One of the good things we can say about bipartisanship is that it sometimes makes for better answers to crises like the hunger problem. Bob Dole, the Republican leader in the Senate, and I teamed up back in the 1970s after we both had a taste of running for president and we formed a bipartisan coalition in which we doubled the food stamp program in America for low-income people. We doubled the school lunch program, we started a new program called WIC (Women, Infants, Children), for low-income pregnant and nursing women. Who can be against helping poor women and kids? Bob Dole's a conservative, I am a liberal, but we work hand in glove on legislation like that.
Now as you say there is hunger around the world. We have about six and a half billion people in this world and a billion of them never have a decent meal. They are not all starving to death, but they're hungry, they're undernourished, they're malnourished. These new drugs on AIDS don't work with people who are malnourished which a high percentage of the people of Africa are. That's where AIDS is the worst and that's where we have the worst malnutrition and therefore even these newly developed AIDS medications don't work very well. It's just common sense: If you are run-down, with a gaunt frame, a curve where most of us have a curve the other way on our bellies.
So I have made this hunger issue number one on my list ever since the end of the Vietnam War. As long as we were in Vietnam I had an obsession about stopping that foolish war, but after that hunger as it had been before the war, again came to the top of my priority list and it remains there today.
Let me tell you one good thing about the hunger problem. It's solvable. I don't know if we are ever going to solve the problems of war. People have always been killing each other since Cain and Abel, but I think we can end hunger with a reasonable investment of time and energy and money. And so I am optimistic, not in my lifetime, but in yours that we'll end hunger around the world.

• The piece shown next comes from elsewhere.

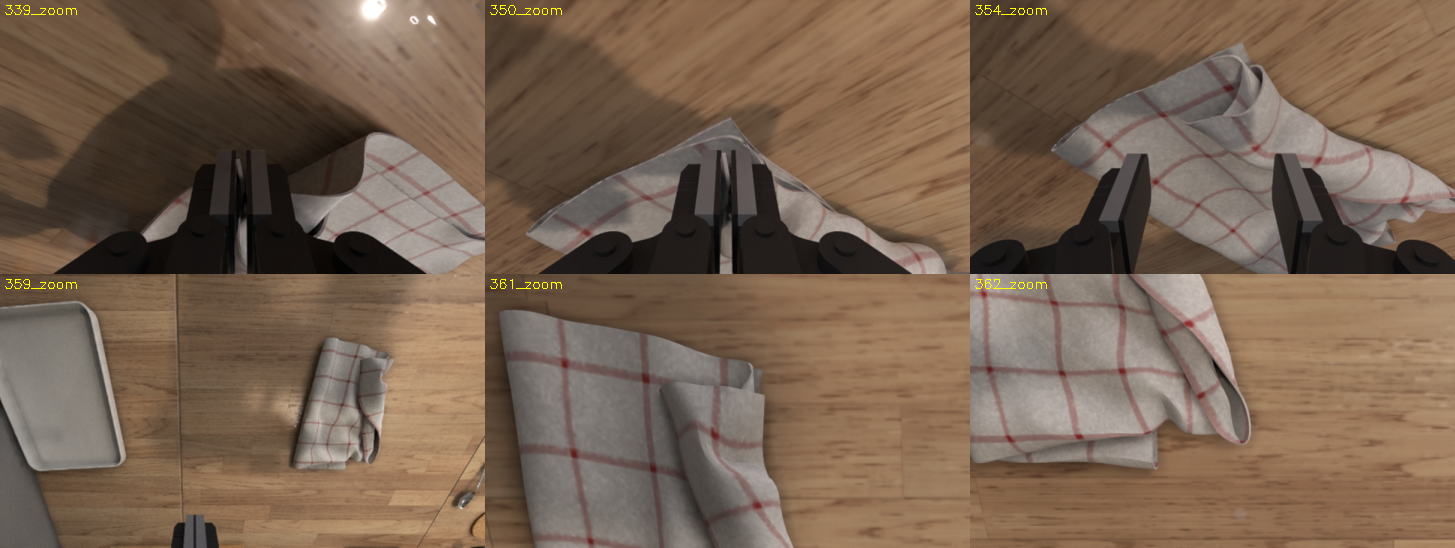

We are about one year before the election and when Barack Obama was elected there was tremendous joy around the world and he was compared constantly to Martin Luther King and John F. Kennedy. You know both of them. How does he compare to them and what is your assessment of his record so far?

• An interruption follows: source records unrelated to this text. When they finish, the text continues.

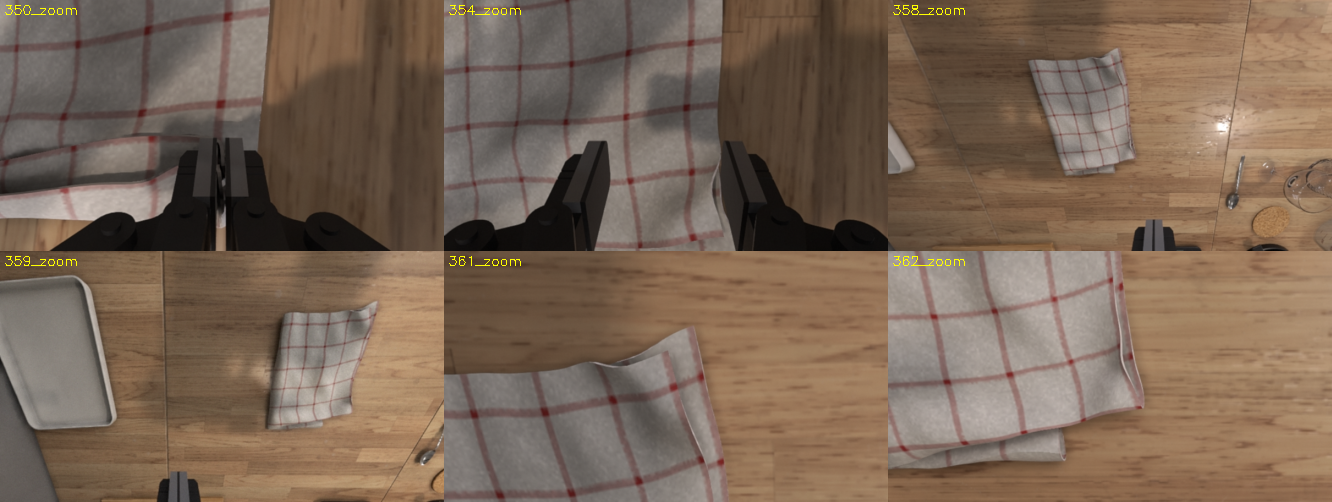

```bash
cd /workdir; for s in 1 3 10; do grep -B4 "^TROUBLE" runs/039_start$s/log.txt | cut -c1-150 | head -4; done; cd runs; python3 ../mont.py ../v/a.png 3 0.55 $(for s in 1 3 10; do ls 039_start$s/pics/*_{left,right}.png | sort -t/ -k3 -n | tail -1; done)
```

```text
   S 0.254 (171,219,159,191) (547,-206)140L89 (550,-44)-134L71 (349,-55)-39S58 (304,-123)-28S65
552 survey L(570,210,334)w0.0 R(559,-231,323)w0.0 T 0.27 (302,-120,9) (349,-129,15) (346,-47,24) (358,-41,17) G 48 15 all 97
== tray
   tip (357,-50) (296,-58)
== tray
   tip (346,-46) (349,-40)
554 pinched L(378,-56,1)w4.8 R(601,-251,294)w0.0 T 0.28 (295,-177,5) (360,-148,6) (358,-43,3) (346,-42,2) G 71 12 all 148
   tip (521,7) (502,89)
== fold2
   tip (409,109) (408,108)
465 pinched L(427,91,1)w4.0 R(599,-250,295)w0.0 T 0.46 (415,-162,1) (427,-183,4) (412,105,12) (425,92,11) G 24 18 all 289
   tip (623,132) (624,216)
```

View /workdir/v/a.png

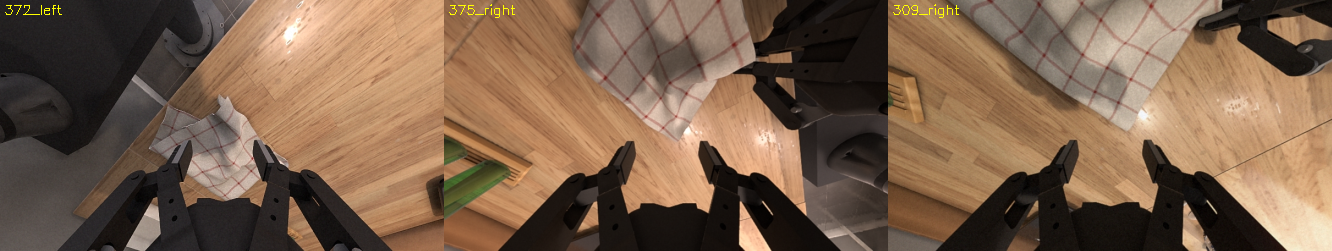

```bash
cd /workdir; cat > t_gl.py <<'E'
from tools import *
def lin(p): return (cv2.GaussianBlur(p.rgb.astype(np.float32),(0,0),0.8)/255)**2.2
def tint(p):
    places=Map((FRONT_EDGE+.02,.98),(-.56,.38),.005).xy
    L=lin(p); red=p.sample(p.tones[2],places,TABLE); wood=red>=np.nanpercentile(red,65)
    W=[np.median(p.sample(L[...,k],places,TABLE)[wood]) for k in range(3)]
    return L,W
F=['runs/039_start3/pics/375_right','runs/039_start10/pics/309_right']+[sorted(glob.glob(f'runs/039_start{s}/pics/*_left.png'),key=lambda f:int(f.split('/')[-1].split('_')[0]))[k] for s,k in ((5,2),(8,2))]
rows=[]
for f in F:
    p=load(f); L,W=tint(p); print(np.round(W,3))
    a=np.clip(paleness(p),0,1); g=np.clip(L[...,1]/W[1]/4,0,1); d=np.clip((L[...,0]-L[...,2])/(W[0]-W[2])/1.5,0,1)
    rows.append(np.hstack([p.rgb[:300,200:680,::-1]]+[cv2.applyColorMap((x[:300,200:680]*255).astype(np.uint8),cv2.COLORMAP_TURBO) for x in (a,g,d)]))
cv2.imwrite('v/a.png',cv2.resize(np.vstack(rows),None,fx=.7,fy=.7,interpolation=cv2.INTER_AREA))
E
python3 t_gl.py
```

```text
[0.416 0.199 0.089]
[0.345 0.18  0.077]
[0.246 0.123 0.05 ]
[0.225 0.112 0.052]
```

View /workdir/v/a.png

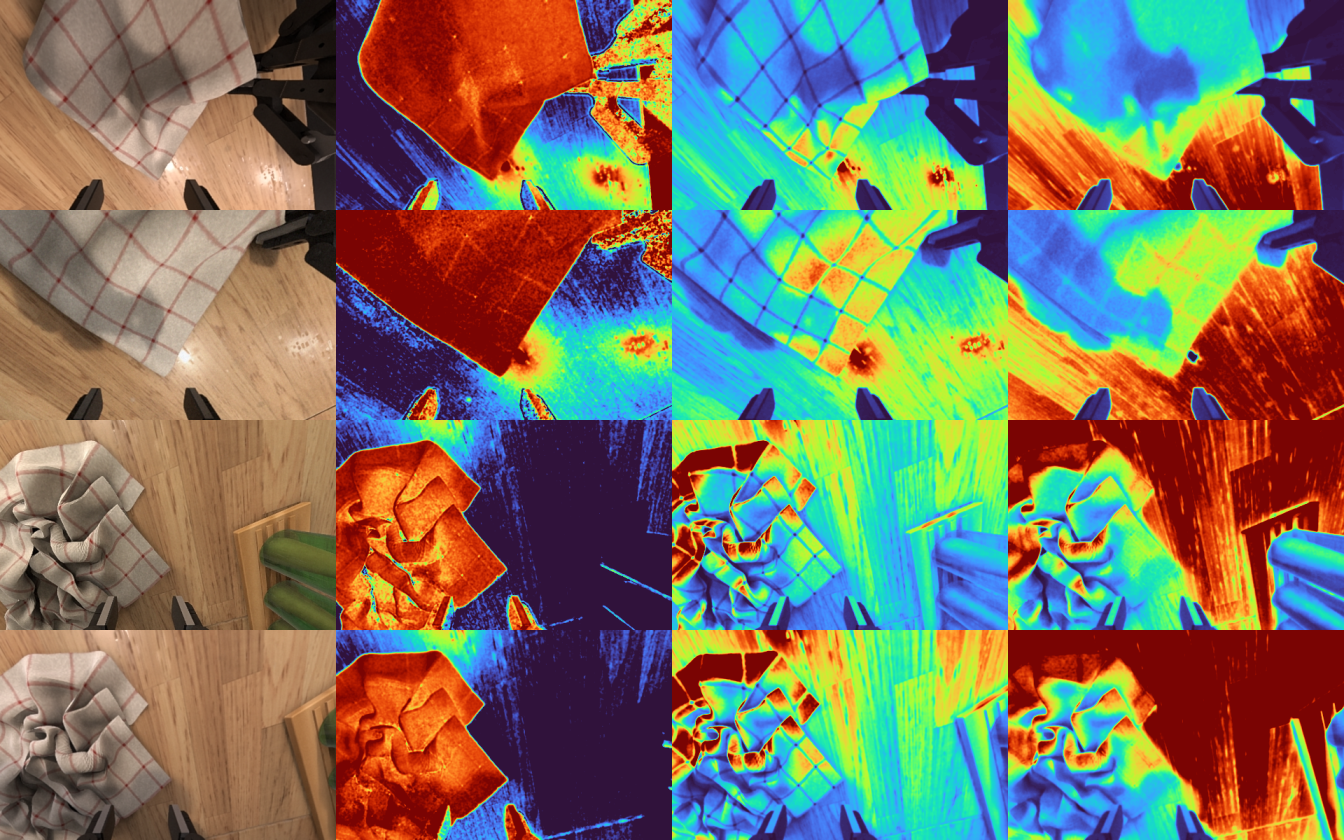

First of all through no fault of his own he hasn't had much experience in government. He was in the Senate for two years. Jack Kennedy by comparison served first in the House of Representatives for several years then he served in the Senate I think for eight or 10 years. His father was ambassador to the court of St. James (Royal Court of the United Kingdom - the ed.) and Jack was there at the time getting acquainted with the world of diplomats. So he was considerably more experienced than Barack Obama. So was Martin Luther King. Martin King was out in the streets for years and years before he was finally assassinated.

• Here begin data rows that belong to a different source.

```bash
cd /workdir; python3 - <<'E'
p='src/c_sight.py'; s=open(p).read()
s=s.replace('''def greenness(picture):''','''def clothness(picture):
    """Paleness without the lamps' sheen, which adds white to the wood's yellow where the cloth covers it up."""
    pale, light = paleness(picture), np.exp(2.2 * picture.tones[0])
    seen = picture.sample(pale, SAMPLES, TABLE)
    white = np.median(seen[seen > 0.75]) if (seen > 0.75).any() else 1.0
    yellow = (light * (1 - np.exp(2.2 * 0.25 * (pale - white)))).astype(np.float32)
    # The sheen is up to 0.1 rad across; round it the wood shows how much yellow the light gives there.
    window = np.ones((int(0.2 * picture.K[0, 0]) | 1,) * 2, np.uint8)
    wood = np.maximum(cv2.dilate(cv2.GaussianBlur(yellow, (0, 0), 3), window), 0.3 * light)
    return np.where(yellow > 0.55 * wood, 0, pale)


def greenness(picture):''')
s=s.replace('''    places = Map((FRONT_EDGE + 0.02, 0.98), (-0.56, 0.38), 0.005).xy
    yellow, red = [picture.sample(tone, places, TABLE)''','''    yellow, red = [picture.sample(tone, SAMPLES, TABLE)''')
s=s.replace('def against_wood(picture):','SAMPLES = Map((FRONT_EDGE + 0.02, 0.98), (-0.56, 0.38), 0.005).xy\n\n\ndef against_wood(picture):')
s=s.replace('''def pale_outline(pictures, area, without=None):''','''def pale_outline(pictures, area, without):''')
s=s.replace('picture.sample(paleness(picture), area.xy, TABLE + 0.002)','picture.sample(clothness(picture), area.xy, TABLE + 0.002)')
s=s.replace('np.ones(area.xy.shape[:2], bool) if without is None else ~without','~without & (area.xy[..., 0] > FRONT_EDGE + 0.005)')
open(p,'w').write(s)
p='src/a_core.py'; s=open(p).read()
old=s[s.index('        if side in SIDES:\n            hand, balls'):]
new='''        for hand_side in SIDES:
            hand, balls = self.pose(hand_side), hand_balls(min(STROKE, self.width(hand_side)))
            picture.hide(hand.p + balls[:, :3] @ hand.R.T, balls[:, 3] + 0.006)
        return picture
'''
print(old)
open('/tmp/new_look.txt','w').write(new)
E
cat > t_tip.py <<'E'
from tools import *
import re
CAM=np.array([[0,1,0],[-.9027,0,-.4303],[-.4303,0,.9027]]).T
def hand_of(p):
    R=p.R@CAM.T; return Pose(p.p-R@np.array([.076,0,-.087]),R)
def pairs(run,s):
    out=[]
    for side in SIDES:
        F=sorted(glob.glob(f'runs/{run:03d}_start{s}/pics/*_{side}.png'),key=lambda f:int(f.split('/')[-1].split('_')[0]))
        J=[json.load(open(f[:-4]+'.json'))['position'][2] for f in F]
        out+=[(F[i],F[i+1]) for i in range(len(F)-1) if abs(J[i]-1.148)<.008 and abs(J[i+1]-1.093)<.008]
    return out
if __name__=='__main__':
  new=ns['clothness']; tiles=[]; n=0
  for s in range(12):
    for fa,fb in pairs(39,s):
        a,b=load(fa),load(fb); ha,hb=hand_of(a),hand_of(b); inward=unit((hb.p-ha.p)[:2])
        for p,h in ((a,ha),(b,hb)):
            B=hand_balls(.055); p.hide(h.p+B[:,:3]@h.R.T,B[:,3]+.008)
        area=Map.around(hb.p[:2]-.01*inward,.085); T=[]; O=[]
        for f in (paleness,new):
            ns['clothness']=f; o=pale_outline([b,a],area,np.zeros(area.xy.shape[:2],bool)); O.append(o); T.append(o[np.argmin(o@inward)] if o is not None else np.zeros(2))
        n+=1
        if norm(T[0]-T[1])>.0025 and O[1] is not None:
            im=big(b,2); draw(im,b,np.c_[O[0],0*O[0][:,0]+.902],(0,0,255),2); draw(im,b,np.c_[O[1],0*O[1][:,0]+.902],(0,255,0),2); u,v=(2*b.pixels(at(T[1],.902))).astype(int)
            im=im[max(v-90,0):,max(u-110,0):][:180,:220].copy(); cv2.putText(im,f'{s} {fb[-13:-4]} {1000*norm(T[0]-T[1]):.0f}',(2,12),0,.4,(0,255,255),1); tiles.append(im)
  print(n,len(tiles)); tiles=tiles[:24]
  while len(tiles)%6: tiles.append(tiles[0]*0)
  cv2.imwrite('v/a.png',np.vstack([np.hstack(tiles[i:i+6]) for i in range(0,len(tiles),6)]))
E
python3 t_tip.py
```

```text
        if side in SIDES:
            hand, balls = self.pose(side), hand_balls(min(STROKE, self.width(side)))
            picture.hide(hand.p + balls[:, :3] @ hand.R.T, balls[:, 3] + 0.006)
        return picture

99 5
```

So you have to recognize that we have a young president, young in years and very young in experience. And I think that in his second term which I predict he will have you will find a more alert, a more savvy, a more experienced president. And I believe in his second term and I hope the condition of the country economically will be better in his second term. You never know about these recessions, the Japanese had a long time getting rid of theirs. So I think those are the differences. I certainly hope and pray that he won't fall victim to some crazy assassin as was the case with Martin Luther King and President Kennedy.